I appreciated this Lent (2006) section because it illustrated the human condition of wanting understanding, but having to overcome knowledge, wanting to conquer and defeat, but fearing failure. A mantra we say to each other in my course is, “If you’re struggling, you’re learning.” I’m proud of my kids when they give themselves a break and remember this.

 
“In other words, respond to students’ attempts at learning as you might to your own child who is having difficulty with homework, a spouse who needs you advice on a project, a peer who asks what you think about a teaching practice. You should give the student an honest response- not as an expert, but as a fellow human being who is there to help.
Although rubrics have become increasingly popular for almost every assignment in every course, rubrics by their very nature stifle authentic response….limit students’ initiatives for creativity and deep learning outside the parameters of the assignment”
— Lent, 2006, p. 103
 

In Challenging Learning Through Feedback (Nottingham & Nottingham, 2017), they state, “Feedback is information we receive that helps to shape our next response…. However, when it comes to feedback in education, the process is very often over formalized. Indeed, many students seem to believe that feedback has to come from their teacher and that the feedback has to be written down and accompanied by a grade or score. And yet this is a mistake.

Instead, it is much better to think of feedback as any message- formal or informal, verbal or nonverbal, written or spoken- that helps shape the receiver’s next response. Thinking about it in this way will make it much more likely that feedback becomes an integral and everyday part of the learning process” (p. 7)

I found both of these quotes to align, in that when giving feedback, there is a qualitative element to it. In education, we are working with human beings who grow from affective, quality factors. Not just quantitative grades and scores.

This year, aligned rubrics have been proposed across grade levels. However, this then would require educators to grade the same way on assessments like essays. This also will require educators to analyze grading practices and philosophies, such as opportunities to redo assessments or correct mistakes.

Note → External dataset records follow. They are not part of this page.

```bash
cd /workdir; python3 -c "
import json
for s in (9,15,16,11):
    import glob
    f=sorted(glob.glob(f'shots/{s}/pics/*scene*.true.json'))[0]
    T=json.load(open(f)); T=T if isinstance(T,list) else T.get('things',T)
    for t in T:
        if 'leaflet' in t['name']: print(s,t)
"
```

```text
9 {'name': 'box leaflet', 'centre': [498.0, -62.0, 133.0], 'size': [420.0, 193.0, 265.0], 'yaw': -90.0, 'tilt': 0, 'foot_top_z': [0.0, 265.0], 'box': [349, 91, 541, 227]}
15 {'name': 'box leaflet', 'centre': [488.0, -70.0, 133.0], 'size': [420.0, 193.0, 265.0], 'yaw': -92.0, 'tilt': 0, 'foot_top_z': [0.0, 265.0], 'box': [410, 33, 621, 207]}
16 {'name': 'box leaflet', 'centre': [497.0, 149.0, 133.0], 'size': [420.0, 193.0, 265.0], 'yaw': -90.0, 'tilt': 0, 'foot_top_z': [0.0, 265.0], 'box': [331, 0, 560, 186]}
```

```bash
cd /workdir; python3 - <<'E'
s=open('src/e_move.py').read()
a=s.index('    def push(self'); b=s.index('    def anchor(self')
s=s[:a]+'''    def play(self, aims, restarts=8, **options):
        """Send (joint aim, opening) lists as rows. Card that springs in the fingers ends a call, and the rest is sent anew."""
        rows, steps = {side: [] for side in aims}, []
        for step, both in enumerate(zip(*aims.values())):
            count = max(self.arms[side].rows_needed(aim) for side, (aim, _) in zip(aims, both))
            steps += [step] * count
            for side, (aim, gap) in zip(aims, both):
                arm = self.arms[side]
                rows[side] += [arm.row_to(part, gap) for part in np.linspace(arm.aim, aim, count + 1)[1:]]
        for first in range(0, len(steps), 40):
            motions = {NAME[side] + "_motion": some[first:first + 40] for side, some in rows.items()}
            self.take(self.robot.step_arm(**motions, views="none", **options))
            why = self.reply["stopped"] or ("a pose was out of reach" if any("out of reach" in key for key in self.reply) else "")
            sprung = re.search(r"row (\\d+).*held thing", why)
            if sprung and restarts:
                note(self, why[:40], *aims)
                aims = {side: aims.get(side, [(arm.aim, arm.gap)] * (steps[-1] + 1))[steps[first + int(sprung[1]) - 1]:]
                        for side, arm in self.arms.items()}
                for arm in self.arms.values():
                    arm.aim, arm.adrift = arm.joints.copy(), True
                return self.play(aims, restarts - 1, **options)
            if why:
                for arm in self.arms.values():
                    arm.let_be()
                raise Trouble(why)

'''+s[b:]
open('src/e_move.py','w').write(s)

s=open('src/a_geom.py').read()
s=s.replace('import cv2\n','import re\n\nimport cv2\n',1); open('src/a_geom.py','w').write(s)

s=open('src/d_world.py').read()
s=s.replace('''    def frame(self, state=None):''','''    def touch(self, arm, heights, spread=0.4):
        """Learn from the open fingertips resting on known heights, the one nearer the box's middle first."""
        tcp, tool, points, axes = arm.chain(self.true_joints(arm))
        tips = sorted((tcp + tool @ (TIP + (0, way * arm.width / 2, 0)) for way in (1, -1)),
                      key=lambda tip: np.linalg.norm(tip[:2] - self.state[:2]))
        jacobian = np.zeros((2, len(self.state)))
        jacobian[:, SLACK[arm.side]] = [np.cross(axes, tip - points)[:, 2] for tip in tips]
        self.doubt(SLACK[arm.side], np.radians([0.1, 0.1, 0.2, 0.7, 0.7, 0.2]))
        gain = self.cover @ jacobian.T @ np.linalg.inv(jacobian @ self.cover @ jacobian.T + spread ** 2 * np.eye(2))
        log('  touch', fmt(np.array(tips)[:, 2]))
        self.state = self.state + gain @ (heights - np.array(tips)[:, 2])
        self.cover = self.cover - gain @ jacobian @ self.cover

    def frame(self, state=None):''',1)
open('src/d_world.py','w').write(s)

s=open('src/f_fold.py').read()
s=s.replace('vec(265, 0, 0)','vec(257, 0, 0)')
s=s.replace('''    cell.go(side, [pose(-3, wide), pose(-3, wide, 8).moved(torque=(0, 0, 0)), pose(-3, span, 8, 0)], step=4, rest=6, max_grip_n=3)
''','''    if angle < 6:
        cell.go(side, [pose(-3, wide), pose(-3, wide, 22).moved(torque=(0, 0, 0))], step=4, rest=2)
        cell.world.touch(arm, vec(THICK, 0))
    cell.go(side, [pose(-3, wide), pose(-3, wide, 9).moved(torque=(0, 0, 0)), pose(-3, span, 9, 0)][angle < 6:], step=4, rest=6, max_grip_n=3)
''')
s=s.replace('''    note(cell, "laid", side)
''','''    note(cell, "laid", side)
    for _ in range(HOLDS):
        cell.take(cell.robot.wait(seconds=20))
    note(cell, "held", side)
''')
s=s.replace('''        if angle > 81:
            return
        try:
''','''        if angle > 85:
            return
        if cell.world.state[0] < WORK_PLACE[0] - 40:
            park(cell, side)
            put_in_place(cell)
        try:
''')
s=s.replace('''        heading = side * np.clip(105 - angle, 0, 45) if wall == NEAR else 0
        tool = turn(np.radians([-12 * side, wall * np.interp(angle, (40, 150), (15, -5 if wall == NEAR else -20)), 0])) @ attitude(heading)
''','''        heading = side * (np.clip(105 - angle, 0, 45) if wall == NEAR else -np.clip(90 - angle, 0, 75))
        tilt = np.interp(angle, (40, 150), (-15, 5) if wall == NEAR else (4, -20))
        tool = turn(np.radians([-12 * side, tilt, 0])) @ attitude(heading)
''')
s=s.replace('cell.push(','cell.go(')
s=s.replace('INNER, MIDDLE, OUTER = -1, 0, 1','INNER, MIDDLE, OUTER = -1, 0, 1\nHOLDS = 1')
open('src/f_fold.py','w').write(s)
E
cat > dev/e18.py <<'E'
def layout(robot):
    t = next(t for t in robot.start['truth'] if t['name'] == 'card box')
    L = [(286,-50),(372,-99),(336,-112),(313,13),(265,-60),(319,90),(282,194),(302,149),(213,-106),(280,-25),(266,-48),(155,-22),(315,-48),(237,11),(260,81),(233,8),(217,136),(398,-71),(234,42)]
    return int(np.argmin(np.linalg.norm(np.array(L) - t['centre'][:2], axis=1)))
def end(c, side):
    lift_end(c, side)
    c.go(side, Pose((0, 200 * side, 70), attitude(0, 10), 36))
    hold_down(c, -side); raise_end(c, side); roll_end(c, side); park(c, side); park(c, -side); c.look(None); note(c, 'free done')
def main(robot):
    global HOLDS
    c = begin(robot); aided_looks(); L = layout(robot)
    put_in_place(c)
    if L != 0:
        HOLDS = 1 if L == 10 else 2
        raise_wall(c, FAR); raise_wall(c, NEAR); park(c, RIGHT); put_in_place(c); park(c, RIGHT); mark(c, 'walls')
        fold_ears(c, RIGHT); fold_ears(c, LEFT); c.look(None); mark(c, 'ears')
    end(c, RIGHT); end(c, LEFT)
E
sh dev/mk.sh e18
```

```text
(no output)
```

I have prompted my district to utilize a “mastery” program through our learning management system (Schoology). This mastery program would require educators to apply Common Core State Standards (CCSS) to assessments over the course of the school year and see how their learners grow within those standards throughout the year. Instead of using data points from the few standardized assessments given in a school year, educators would get an entire year’s view of a learner’s growth within grade level standards. This mastery report could potentially travel with the learner, much like standardized assessment data points, allowing for educators to differentiate more efficiently and effectively. This adds a qualitative approach to classroom instruction and assessing due to knowing what kind of feedback to offer to your different learner’s needs.

In considering rubrics, I feel that once a learner sees the expectations, they will only fulfill those expectations and nothing else. The rubric can act as a barrier rather than as a basic launching platform for a learner’s capabilities and innovation. I prefer to make user-friendly, easy to understand checklists that ask for logistical expectations.


Lent, R.C. (2006). Engaging adolescent learners: A guide for content-area teachers. Portsmouth, NH: Heinemann.